You won't find much research (old or new) because the medical community never did widely accept the water myths that have errroneously become "common knowledge." It's folklore, pure and simple.

Snopes has a good overview (and cites some of the research, and other sources which may have more citations if you go to them)

http://www.snopes.com/medical/myths/8glasses.asp

ChristineForMe
11-26-2010, 03:15 PM
I haven't been to a WW meeting in 2 years, but I have been told that diet soda and water can be counted as water for your daily water log at a WW meeting in the past.

Heather
11-26-2010, 03:18 PM
Ah, Touche. ;)
Yeah. Personally coffee makes me thirsty - doesn't quench my thirst - so I guess I assume that the whole water replacement thing is correct.
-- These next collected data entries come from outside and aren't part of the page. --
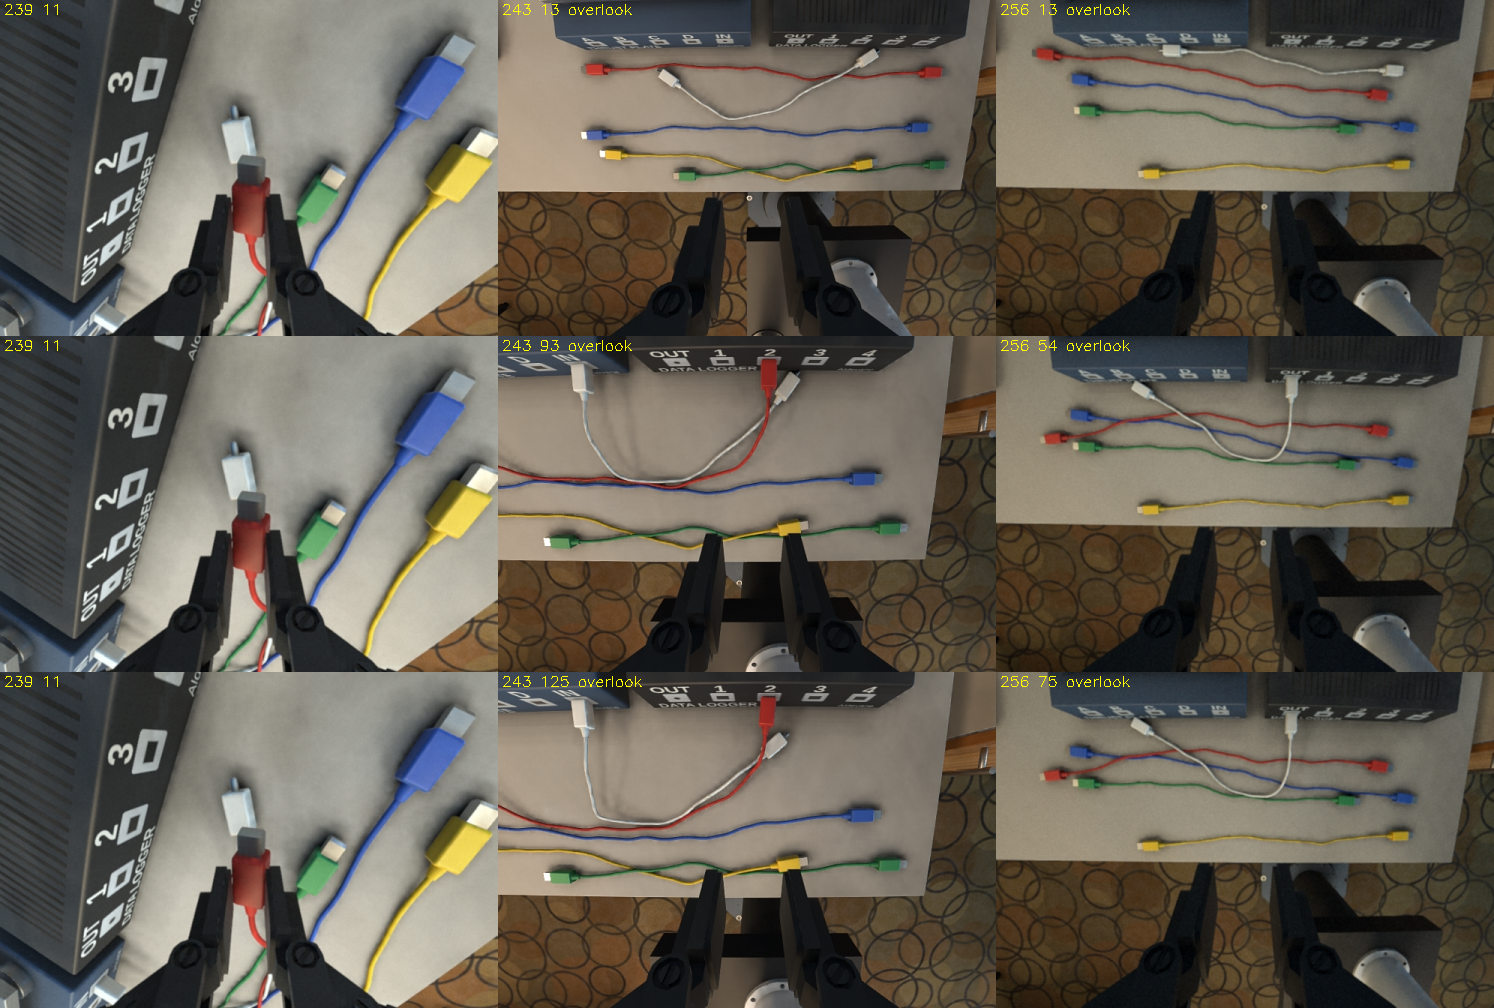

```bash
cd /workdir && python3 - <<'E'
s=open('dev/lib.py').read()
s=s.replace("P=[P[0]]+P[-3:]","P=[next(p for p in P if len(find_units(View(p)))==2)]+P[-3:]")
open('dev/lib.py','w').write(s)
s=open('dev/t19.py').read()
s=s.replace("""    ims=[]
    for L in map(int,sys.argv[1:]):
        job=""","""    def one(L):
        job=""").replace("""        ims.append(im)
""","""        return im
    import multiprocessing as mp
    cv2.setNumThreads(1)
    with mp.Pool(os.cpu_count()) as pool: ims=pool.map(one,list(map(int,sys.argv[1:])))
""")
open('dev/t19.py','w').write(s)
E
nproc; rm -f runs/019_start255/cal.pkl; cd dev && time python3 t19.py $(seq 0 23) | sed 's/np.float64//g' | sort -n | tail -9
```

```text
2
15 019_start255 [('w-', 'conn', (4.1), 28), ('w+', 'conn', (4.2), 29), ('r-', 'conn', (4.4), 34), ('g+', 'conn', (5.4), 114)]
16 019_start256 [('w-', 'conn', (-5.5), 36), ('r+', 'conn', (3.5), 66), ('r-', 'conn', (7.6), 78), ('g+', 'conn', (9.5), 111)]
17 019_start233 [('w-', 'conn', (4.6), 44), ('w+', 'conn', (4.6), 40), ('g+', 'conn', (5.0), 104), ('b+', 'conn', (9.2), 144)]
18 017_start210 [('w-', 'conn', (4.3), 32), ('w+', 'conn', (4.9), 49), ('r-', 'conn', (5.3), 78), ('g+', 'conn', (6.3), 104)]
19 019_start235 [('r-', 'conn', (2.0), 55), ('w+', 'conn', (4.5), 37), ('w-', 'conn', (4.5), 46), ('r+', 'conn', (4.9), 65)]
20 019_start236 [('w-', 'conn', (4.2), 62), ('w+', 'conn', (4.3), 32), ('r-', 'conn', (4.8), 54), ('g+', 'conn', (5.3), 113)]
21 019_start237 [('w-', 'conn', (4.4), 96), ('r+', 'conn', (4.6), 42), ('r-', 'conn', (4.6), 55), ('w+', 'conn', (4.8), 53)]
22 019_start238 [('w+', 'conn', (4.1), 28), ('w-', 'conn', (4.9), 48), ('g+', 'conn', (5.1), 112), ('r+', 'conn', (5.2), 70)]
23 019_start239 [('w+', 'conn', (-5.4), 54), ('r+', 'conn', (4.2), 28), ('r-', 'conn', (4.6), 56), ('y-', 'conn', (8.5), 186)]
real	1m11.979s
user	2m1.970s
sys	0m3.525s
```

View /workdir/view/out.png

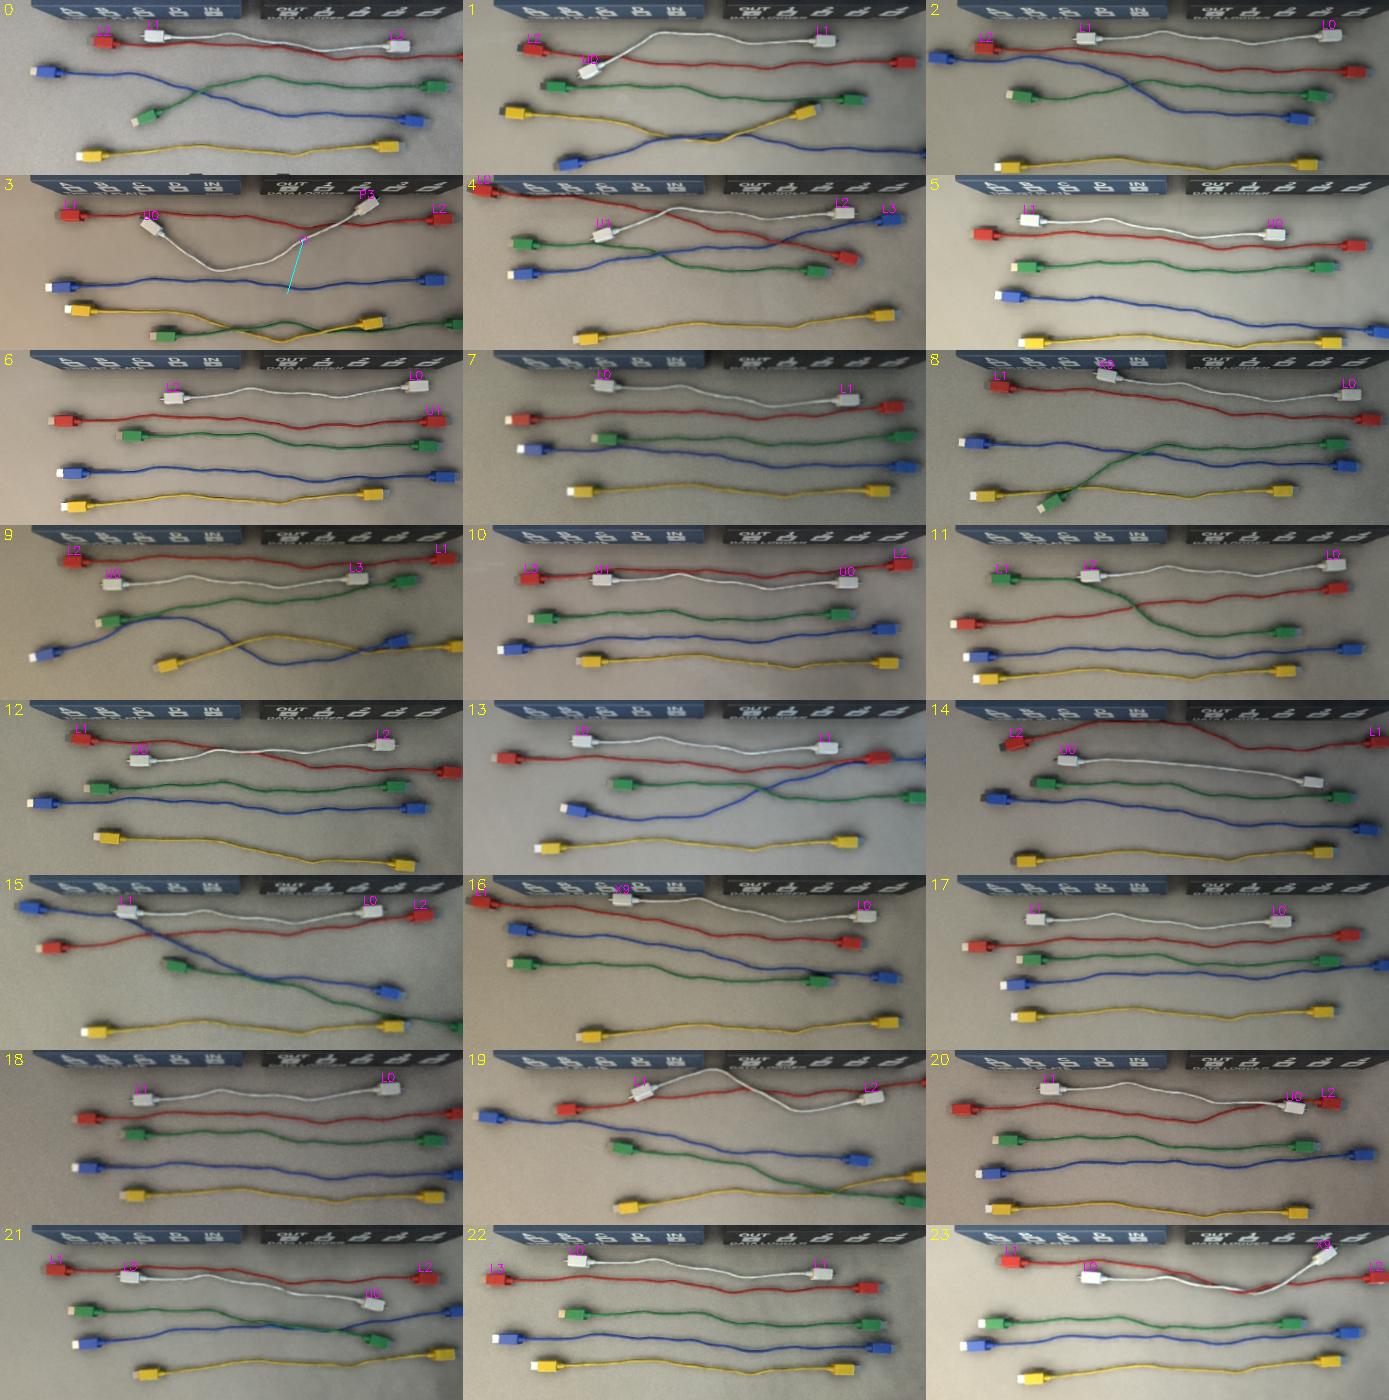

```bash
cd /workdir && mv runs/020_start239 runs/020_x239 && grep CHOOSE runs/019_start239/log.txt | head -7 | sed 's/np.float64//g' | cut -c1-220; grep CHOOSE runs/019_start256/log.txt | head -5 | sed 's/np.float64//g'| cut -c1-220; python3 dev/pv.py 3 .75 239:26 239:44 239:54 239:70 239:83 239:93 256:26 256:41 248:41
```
Any idea where I can find the new research to skim over [I'm up for a VERY boring day at work today, and this is interesting me...]

I provided a link to it in my earlier post; here's a place to start: http://viewzone2.com/waterx.html
And here's a link summarizing some work by Dartmouth researchers. I believe a link to the actual journal article is at the bottom of the page:
http://dms.dartmouth.edu/news/2002_h2/08aug2002_water.shtml
I have also frequently gone to the snopes link kaplods provided.

graycyn
12-03-2010, 11:21 PM
I count my green and herbal teas as water intake. But I get plenty of water as well. Anything less than a gallon a day and I start to notice dry skin, dry eyes, headaches and I feel dehydrated. 'Course, I also live in a fairly dry climate.